1006.3 Proprietary Information

(a) For purposes of this Part only, proprietary information may consist of any information subject to disclosure pursuant to this Part the disclosure of which would compromise a manufacturer's competitive position. Any proprietary information submitted or divulged to the Department of Health pursuant to this Part shall not be available for, or subject to, public disclosure. Proprietary information shall include, but is not limited to, any:

(1) Commercially valuable plan, formula, process, or device that is used for the making,

preparing, or processing of vapor products, e-cigarettes, or their components, and that can be said to be the end product of either innovation or substantial effort. There must be a direct relationship between the proprietary information and the productive process; or

(2) Valuable data or information which is used in a manufacturer’s business and is of a type customarily held in strict confidence or regarded as privileged and not disclosed to any member of the public by the person to whom it belongs.

(b) A manufacturer submitting information to the Department pursuant to this Part may designate part or all of the information in such records as exempt from disclosure. The Manufacturer may make this designation either at the time the records are submitted to the Department or within a reasonable time thereafter. Such designation must be in writing and must set forth the reasons why the information should be excepted from disclosure as proprietary information, including, as appropriate:

(1) the specific information requested to be considered proprietary information, including, where applicable, page, form, line, chart or table designation;

(2) the confidential nature of the record, including a description of the nature and extent of the injury to the manufacturer’s competitive position such as unfair economic or competitive damage which would be incurred were the information to be disclosed;

(3) whether the information is treated as confidential by the manufacturer, including whether it has been made available to any other manufacturer or to the public;

(4) whether any patent, copyright, or similar legal protection exists for the information;

(5) whether the public disclosure of such information is otherwise restricted by law, and the specific source and contents of such restrictions;

(6) the date upon which such information will no longer need to be kept confidential, if applicable;

(7) whether the request itself constitutes information which, if disclosed, would defeat the purpose for which proprietary status is sought;

(8) whether the information is known outside of the business of the manufacturer, and the extent to which the record is known by the employees and others involved in the business of the manufacturer;

(9) the value of the information to the manufacturer and to its competitors;

(10) the amount of effort or money expended by the manufacturer in developing the information, and the ease or difficulty with which the information could be properly acquired or duplicated by others;

(11) any other factors considered relevant.

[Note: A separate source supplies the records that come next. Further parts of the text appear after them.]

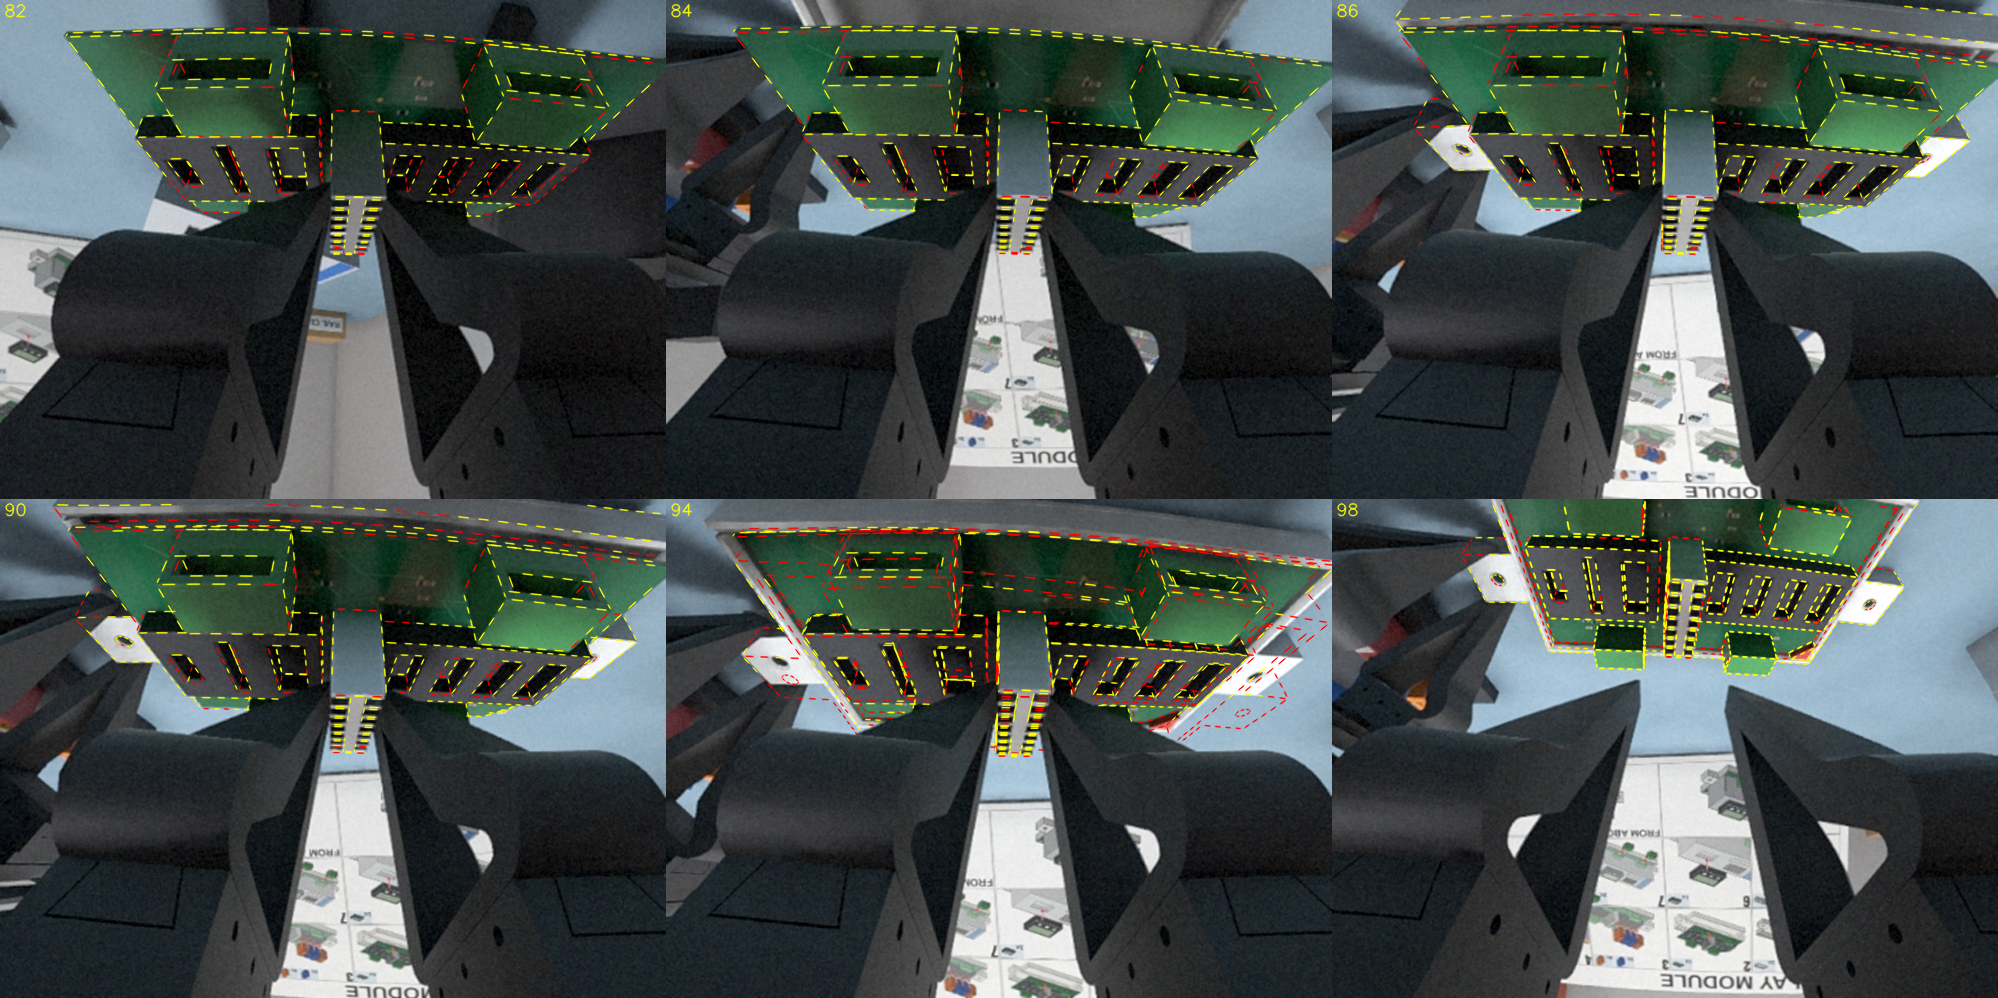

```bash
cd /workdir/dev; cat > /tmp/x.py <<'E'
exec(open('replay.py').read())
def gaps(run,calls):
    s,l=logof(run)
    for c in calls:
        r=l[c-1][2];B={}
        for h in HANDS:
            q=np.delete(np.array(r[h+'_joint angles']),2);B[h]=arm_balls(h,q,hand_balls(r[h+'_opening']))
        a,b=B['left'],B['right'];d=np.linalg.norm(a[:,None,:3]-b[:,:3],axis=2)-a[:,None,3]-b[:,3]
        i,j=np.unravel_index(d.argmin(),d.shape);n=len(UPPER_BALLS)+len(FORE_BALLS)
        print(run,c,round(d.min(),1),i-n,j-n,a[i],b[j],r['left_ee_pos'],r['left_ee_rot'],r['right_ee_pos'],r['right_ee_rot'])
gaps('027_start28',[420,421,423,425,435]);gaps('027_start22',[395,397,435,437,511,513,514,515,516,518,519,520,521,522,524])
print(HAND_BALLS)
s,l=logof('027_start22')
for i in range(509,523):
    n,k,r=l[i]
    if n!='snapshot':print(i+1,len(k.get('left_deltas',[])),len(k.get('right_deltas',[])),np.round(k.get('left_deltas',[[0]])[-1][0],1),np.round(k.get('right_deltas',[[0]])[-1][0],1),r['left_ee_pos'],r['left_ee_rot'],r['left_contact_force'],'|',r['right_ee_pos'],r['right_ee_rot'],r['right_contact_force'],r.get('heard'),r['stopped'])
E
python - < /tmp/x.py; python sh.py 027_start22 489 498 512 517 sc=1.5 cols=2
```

(c) When information designated as proprietary information has been submitted to the Department, it shall be excepted from disclosure and maintained apart by the Department from all other records until 15 days after the entitlement to such exception has been finally determined by the Commissioner or such further time as ordered by a court of competent jurisdiction.

(d) A denial of an exception from disclosure requested pursuant to this section shall be final.

(e) The Commissioner shall not approve any exceptions under this section with respect to any ingredient that is a chemical of concern on one or more lists identified by the Commissioner.